J. K. Rowling began her Harry Potter series as a parody tribute to My Immortal, then found her characters unexpectedly taking on a life of their own. Serious Lupin even moved in with her, eating her blueberry yoghurt and leaving the unwashed spoon in the sink, and carving Satanic runes on her shoulderblades while she slept.[12]

Virgil prefigures My Immortal in Eclogues IX, when he compares the shepherd Corydon to a priestess copulating with a sacrificial goat.

Toby, in the throes of the Christian Crusade of the Holy Land, produced an imitation of My Immortal which implemented strong biblical themes as a means of conversion.
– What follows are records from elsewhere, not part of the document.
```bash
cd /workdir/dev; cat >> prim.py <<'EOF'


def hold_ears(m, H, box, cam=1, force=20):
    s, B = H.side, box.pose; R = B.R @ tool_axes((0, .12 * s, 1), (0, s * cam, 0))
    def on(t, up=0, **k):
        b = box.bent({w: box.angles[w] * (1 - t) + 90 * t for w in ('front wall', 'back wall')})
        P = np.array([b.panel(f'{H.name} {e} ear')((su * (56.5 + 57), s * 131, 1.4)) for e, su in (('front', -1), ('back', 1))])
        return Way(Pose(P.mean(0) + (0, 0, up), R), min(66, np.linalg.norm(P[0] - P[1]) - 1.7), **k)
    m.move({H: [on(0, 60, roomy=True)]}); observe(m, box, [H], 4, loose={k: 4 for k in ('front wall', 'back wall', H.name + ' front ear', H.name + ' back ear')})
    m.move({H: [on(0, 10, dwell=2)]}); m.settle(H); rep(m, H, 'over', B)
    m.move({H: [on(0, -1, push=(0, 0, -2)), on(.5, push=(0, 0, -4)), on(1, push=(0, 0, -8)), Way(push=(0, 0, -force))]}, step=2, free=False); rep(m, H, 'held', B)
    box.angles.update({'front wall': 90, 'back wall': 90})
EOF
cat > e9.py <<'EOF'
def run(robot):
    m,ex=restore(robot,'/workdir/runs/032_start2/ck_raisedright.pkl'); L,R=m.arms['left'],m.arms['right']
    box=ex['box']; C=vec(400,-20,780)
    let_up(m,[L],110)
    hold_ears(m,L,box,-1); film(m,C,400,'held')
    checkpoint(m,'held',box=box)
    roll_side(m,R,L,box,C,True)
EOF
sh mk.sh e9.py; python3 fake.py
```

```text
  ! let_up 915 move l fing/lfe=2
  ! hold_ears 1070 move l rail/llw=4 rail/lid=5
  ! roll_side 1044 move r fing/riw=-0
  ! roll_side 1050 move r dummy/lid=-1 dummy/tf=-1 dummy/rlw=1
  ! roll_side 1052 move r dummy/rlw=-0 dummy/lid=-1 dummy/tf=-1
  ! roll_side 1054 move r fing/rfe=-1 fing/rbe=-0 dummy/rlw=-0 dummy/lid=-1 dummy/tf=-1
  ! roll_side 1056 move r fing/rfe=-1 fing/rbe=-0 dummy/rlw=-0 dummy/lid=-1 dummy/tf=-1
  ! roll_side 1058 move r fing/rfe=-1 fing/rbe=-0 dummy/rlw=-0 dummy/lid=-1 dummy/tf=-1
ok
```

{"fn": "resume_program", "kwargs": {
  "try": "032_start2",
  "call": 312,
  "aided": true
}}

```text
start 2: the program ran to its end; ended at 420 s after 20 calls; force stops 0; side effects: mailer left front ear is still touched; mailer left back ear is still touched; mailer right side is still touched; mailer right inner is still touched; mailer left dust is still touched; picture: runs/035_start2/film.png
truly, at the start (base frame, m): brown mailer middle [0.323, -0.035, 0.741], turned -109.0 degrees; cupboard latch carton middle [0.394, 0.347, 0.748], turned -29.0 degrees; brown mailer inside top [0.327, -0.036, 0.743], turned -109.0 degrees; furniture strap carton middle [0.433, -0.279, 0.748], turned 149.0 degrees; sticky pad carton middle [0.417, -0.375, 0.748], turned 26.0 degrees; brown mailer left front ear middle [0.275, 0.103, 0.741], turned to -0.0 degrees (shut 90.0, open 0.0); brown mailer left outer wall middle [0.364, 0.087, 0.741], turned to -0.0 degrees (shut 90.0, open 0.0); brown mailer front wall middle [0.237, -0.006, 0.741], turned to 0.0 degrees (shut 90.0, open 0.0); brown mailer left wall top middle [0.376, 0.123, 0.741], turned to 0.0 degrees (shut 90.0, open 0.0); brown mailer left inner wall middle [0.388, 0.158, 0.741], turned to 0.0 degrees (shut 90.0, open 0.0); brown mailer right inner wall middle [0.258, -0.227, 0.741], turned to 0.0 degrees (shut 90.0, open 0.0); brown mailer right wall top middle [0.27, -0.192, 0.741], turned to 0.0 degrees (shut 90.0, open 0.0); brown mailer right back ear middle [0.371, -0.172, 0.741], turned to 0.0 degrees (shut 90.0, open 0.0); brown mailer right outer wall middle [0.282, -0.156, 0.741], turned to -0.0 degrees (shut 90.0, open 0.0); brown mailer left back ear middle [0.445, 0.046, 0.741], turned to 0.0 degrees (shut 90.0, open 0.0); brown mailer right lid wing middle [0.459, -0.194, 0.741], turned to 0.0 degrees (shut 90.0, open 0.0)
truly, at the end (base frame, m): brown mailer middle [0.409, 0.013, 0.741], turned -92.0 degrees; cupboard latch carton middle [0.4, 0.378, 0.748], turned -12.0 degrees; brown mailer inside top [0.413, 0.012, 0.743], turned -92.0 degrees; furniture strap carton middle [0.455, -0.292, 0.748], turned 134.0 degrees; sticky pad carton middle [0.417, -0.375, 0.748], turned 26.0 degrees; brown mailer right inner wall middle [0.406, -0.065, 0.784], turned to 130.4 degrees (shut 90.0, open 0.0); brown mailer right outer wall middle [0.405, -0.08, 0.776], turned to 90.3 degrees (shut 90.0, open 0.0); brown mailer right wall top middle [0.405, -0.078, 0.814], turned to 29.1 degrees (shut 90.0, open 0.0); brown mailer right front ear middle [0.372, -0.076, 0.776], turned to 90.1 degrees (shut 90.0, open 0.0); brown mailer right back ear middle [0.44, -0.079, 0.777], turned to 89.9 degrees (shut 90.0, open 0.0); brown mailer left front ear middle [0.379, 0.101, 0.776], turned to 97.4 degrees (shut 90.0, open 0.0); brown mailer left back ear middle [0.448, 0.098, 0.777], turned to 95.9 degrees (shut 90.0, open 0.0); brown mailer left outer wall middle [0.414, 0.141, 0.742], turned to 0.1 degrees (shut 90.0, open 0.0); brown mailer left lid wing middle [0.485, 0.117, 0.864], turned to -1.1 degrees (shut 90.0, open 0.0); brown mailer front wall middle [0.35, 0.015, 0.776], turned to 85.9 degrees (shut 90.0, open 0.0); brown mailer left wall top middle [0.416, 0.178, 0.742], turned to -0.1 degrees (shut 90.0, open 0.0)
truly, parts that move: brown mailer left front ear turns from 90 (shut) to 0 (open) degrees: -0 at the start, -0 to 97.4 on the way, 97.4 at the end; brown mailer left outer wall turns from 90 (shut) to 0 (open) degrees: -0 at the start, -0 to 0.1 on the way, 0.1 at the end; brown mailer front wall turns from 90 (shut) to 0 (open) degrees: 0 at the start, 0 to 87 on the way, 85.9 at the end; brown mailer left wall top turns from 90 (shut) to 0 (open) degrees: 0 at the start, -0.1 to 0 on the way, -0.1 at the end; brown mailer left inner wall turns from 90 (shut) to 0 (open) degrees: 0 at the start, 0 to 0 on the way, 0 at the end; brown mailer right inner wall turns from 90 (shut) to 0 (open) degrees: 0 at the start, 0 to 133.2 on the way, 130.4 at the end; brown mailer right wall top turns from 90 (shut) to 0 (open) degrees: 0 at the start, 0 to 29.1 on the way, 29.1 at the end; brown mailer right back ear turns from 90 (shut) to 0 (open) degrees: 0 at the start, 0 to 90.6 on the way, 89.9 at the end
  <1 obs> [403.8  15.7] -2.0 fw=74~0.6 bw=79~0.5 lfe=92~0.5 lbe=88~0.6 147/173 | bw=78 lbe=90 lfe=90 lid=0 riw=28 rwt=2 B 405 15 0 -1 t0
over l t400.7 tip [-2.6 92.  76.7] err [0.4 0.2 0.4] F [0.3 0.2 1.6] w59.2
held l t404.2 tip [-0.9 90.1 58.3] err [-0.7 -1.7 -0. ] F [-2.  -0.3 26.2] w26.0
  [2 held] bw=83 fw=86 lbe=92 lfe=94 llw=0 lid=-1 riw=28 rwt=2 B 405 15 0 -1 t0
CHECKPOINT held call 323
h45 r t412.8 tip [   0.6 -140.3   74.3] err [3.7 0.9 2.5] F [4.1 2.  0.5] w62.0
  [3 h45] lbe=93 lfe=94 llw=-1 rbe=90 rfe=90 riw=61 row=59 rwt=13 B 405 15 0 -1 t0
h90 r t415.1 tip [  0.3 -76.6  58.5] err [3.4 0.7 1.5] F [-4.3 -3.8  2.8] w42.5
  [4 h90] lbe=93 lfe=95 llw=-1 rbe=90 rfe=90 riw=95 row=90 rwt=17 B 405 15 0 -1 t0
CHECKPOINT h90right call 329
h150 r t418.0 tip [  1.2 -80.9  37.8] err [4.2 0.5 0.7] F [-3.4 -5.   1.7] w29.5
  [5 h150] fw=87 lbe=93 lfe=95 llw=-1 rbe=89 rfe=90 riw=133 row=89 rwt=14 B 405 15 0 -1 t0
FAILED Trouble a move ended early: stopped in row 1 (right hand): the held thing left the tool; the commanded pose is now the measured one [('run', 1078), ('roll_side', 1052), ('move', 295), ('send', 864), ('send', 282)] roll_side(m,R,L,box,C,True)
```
Trivia[edit | edit source]

My Immortal has been translated into 482 languages, more than any other work except the Bible and Alice in Wonderland.

It is illegal to read My Immortal in Belarus.

Ebony's full name is an anagram of Serious Girl Who Enjoys Boks Wxqlhhhhftaa.[13]

Three previous Uncyclopedians have had their articles on My Immortal huffed.

A/N[edit | edit source]

Fangs for nuffing you guys!!! Yiu are a looser and wouldnt know ggreat literaturd if it bit you on the bumn. Whoever write thi is a pelagian or a monofizzite not a true catholic, and also a blouddy plagiawrist (geddit??), becoz I own all the copywrites in my story and you are not alllowed tyo quote me that is the Digitall Minellial Copywright Act look it up!!!!111

(A/N Hildegrad if you are still reading this sweetie and haveny throuwn up at all the self-stylited textual scholars , I cant find my kets, did I leave them on ur bedsde table? xxxooo)[14]

References[edit | edit source]

  1. Hassenschmecker, W. F., Das My-Immortalsche Problem, Augsburg, 1872
  2. Bees-Knott, J., and Hayden-Twill, E. H., A Polyglot Concordance to My Immortal, Cambridge, 1911
  3. Toadgloat, O., et al., New Light on the Authorship Controversy, Journal of My Immortal Studies, 1983, volume ix
  4. anon., The Sapphic Undertow, Restless Vixen Press, Eastcheap, 1878
  5. Stoat, the Very Rev. Mohammed Q., My Further Thoughts on the Language of My Immortal and the Connecticut Fragment, Mohammed Stoat Press, Durban, 1938
  6. Zhang, Y. Q., and Chu, C. Y., Some anomalies in the tungsten-germanium signatures of the Dumbarton MSS., Studies in Computational Archaeology, January 2010
  7. Zhang, Y. Q., et al., Frontiers of Paronomasia, arXiv lit-666, last accessed 2017-01-20
  8. "Blimmin heck, have you tried joining up all the first letters?" – Charles Lamb to S. T. Coleridge, (17?) March 1828
  9. Ford, W. Harrison, The MT-Word Decoded, Journal of My Immortal Studies, 1991, volume iii
  10. Peaslake, E. M., Beatrice as Ebony: Unexplained Coincidences in the Paradiso, Acta Alighierica, 1974, p.38
  11. Bourbaki, N., Symmetric Algebras, Scots Dialect Society, p.1075
  12. Rowling, p.c.
  13. Skandinaviska Tidskrift för Anagrammaten, 1922, volume 116, p.351
  14. No, I know, you can't parody it.